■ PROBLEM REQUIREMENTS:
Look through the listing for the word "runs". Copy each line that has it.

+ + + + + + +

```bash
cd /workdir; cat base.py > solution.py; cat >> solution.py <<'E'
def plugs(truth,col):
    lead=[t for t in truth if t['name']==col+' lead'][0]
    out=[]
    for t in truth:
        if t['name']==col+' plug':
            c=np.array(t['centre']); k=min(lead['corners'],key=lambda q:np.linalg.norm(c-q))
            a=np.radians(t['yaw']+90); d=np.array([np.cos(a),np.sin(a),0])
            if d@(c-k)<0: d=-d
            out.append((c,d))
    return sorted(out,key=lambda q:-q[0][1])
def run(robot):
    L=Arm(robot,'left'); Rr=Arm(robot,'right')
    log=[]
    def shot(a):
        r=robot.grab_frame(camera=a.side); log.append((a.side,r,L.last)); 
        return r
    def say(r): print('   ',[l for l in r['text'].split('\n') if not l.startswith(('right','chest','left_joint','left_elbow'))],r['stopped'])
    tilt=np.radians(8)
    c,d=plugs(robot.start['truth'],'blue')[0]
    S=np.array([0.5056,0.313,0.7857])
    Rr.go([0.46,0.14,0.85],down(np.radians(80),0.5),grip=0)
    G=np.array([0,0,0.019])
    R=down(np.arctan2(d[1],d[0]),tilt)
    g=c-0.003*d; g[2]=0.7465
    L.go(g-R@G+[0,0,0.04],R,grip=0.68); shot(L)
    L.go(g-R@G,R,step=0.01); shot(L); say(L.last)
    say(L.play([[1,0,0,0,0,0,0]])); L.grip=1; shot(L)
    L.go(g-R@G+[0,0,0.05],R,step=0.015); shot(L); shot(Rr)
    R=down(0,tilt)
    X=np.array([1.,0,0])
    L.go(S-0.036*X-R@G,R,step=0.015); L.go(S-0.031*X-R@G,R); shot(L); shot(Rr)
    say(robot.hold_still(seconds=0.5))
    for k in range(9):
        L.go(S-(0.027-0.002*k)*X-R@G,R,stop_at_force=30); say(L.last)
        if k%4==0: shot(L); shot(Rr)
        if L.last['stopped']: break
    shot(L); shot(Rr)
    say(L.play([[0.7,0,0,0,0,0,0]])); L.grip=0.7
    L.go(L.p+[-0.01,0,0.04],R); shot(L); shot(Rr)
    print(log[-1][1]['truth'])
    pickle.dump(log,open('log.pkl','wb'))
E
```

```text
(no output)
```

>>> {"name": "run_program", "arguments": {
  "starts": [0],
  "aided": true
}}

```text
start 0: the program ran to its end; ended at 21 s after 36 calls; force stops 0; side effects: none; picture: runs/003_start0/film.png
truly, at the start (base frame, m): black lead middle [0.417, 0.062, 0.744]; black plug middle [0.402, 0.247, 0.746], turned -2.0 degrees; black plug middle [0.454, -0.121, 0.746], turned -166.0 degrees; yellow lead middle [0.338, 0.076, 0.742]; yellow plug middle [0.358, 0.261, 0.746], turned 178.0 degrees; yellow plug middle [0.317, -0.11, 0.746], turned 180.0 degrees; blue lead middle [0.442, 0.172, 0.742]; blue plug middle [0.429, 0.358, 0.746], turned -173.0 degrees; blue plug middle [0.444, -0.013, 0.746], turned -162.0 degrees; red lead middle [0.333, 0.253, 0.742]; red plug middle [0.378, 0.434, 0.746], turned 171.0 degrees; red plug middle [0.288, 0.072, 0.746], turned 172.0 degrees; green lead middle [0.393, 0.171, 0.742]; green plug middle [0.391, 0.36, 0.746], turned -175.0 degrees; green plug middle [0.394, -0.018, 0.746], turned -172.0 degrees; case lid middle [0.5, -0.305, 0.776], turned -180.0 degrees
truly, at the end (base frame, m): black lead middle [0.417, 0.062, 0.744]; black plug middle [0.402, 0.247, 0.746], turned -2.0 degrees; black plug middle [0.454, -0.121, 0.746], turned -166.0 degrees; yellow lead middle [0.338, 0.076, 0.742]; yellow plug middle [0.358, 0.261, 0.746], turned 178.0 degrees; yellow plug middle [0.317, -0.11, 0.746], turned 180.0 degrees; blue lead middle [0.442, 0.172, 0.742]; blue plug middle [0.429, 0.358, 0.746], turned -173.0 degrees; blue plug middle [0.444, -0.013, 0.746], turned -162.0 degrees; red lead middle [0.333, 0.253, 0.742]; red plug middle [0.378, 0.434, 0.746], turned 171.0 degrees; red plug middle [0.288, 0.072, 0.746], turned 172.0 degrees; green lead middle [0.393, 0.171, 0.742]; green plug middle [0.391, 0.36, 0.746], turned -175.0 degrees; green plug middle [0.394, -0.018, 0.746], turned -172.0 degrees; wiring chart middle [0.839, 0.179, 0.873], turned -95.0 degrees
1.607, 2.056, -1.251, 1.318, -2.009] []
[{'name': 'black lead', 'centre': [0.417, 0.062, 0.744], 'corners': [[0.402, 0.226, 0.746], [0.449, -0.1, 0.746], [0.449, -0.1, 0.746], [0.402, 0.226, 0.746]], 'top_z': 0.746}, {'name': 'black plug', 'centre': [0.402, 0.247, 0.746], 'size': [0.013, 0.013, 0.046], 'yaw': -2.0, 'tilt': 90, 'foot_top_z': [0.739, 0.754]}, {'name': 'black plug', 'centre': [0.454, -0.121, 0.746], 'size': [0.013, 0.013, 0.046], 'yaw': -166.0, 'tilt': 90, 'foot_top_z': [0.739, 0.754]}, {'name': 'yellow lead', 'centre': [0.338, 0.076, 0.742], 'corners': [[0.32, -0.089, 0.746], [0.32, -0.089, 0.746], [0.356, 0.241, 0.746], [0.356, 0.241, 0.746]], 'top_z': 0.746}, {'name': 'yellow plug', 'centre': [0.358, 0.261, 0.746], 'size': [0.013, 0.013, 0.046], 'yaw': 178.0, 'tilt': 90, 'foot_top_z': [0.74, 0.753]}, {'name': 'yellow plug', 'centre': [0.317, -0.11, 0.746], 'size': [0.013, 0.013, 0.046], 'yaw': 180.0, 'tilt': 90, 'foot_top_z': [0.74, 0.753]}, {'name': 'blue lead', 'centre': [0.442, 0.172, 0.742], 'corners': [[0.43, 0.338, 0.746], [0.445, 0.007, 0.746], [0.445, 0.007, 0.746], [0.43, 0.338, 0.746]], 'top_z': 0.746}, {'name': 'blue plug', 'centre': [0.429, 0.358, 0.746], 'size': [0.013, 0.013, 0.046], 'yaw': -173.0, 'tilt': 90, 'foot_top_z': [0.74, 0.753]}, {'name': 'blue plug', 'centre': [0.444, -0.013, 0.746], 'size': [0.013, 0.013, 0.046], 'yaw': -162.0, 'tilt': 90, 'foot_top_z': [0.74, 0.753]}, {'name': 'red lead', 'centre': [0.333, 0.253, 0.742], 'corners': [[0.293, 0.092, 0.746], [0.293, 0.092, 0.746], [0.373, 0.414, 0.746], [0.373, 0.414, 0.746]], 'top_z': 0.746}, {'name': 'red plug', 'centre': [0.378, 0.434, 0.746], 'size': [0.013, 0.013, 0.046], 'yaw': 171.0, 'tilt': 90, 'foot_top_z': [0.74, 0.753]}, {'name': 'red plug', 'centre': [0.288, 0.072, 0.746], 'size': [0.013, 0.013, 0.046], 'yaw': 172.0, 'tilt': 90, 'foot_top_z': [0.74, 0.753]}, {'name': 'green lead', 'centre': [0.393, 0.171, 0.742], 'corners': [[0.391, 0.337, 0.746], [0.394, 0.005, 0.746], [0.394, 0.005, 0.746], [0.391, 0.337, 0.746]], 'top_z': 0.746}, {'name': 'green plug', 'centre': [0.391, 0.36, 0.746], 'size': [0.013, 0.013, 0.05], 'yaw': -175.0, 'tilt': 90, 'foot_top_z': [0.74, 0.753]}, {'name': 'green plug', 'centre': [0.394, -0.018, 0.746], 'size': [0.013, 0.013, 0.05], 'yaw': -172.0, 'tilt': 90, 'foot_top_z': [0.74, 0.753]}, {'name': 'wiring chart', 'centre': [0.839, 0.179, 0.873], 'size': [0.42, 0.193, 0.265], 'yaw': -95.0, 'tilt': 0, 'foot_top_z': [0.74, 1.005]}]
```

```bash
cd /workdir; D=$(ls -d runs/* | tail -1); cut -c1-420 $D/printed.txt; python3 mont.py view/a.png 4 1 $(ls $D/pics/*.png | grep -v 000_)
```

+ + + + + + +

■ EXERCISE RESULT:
start 0: the program ran to its end; ended at 21 s after 36 calls; force stops 0; side effects: none; picture: runs/003_start0/film.png
cd /workdir; D=$(ls -d runs/* | tail -1); cut -c1-420 $D/printed.txt; python3 mont.py view/a.png 4 1 $(ls $D/pics/*.png | grep -v 000_)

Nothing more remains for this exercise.